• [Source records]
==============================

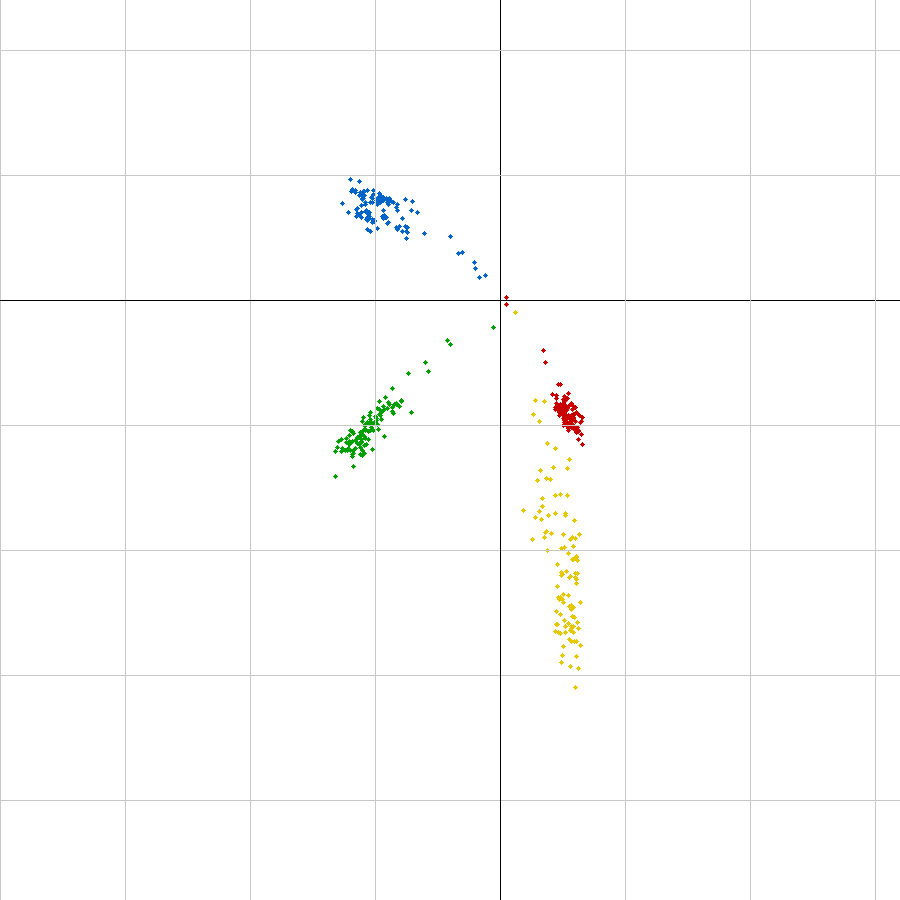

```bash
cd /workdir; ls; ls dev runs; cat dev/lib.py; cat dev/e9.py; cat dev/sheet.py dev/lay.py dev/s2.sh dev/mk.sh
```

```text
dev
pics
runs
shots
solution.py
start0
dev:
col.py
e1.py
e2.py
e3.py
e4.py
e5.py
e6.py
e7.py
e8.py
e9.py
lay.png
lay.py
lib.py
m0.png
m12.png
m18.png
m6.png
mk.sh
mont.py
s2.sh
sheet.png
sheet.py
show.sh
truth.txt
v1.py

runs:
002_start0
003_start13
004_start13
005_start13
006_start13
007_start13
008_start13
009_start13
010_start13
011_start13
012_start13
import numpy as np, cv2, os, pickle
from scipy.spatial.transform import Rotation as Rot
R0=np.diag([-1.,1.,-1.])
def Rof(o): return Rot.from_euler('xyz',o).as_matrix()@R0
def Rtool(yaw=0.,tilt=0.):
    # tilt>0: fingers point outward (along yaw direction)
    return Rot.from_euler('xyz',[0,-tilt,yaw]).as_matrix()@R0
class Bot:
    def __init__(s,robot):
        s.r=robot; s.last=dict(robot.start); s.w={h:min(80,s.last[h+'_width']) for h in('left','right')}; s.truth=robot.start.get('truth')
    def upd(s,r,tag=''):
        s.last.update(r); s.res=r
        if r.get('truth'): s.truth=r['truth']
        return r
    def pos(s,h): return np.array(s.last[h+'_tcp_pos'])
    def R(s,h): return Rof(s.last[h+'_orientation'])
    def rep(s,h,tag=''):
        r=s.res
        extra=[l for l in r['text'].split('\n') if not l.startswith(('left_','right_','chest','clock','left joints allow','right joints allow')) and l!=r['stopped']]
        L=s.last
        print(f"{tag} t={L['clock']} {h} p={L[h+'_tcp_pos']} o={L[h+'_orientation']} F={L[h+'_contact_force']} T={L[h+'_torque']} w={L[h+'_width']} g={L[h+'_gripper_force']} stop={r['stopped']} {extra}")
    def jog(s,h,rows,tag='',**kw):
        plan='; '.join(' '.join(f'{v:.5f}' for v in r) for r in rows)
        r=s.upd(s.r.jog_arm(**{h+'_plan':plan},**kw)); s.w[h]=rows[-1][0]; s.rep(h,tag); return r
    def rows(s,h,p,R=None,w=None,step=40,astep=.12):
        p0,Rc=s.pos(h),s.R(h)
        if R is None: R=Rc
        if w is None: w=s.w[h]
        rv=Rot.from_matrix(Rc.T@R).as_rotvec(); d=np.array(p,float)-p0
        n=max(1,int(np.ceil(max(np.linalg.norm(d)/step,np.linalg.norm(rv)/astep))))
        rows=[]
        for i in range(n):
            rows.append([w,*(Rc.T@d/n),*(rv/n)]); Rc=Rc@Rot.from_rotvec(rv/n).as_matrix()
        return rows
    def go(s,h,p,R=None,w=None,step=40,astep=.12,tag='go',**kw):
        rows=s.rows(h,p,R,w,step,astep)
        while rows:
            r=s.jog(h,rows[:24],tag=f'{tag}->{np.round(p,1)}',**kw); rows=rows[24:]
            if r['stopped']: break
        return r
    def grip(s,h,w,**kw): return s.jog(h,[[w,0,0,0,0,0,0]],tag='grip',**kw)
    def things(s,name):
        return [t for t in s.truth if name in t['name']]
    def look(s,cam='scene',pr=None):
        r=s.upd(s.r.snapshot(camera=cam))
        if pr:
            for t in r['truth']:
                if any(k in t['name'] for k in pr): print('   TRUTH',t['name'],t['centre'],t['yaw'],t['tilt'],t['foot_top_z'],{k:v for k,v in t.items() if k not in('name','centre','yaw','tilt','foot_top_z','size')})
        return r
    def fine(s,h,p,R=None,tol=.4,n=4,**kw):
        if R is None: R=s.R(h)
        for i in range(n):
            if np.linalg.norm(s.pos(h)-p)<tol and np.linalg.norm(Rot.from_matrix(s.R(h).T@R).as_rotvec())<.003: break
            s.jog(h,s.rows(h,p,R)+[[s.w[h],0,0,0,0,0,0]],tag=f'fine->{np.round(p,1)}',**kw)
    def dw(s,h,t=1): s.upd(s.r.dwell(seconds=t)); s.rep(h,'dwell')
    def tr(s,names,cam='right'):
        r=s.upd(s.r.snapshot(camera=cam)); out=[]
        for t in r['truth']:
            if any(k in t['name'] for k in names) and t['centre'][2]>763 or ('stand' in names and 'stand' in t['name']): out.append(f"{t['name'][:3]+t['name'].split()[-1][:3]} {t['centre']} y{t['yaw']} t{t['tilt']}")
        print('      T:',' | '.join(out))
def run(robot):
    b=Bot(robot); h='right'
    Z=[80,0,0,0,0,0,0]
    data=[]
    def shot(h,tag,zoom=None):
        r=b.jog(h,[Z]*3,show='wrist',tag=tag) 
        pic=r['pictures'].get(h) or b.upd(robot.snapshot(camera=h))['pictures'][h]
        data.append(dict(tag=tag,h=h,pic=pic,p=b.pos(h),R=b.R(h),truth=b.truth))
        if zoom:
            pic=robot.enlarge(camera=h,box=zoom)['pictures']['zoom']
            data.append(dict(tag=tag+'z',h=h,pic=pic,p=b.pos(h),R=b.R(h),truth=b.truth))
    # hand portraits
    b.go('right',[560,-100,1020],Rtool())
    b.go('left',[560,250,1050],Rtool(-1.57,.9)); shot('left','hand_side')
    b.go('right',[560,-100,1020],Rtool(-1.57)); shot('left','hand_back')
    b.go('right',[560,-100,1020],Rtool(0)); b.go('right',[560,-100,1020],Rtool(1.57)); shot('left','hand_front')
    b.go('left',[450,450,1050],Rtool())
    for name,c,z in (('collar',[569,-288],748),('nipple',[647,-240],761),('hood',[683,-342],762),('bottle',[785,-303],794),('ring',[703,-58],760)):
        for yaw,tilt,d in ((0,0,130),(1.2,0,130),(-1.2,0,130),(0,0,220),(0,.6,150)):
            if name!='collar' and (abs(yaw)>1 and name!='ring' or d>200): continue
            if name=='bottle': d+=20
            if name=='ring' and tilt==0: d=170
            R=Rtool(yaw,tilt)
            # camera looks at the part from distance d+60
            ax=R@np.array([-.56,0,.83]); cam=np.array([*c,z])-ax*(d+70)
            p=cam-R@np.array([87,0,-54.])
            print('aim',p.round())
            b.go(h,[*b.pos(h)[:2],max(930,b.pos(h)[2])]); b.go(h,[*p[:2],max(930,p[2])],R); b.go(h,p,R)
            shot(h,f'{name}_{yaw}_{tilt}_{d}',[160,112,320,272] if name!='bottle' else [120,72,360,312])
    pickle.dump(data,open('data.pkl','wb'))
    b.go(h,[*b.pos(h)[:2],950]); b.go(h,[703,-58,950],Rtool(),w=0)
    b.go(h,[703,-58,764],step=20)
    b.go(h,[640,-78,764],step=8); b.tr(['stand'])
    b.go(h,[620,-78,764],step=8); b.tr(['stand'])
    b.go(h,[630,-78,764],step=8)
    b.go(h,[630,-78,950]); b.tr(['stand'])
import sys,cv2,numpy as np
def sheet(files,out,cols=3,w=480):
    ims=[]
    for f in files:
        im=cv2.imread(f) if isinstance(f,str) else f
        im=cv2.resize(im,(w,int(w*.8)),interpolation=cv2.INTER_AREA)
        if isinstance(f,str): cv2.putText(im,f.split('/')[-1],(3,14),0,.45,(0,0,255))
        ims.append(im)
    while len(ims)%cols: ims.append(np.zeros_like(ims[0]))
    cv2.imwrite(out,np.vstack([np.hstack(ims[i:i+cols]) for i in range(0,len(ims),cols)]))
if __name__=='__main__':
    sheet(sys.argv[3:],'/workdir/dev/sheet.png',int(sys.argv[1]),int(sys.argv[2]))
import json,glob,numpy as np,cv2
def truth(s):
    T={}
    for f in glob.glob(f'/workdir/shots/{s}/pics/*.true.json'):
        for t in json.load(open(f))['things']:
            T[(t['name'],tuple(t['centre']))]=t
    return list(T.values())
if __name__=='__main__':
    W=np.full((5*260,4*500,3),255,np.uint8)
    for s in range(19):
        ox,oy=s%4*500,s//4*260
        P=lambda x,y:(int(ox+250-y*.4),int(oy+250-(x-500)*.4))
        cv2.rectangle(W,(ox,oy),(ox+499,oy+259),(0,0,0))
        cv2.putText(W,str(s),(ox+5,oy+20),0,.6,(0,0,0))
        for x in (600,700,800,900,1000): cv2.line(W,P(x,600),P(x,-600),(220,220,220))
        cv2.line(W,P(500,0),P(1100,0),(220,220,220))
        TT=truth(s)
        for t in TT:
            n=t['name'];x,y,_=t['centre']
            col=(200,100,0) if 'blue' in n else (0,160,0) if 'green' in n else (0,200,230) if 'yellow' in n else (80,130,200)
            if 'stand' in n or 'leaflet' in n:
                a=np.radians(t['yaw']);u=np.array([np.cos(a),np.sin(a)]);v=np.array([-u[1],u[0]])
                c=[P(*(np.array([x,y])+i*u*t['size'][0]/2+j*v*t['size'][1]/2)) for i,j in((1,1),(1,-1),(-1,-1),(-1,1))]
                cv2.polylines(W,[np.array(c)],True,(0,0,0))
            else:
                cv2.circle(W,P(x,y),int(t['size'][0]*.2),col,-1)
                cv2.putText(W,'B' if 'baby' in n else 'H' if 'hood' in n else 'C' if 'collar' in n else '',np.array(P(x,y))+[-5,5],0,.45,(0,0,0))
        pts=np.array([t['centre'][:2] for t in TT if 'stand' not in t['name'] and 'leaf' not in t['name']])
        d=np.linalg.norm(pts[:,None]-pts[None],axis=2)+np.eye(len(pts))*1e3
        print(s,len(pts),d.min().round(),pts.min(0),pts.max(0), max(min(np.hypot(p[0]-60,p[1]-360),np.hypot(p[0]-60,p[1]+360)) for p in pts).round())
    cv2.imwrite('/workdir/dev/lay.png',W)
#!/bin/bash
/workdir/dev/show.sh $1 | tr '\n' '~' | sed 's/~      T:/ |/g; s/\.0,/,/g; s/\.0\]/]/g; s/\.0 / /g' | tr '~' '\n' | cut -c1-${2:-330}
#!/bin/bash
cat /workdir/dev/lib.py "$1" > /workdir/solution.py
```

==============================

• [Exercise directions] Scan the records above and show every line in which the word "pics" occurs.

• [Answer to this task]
pics
    for f in glob.glob(f'/workdir/shots/{s}/pics/*.true.json'):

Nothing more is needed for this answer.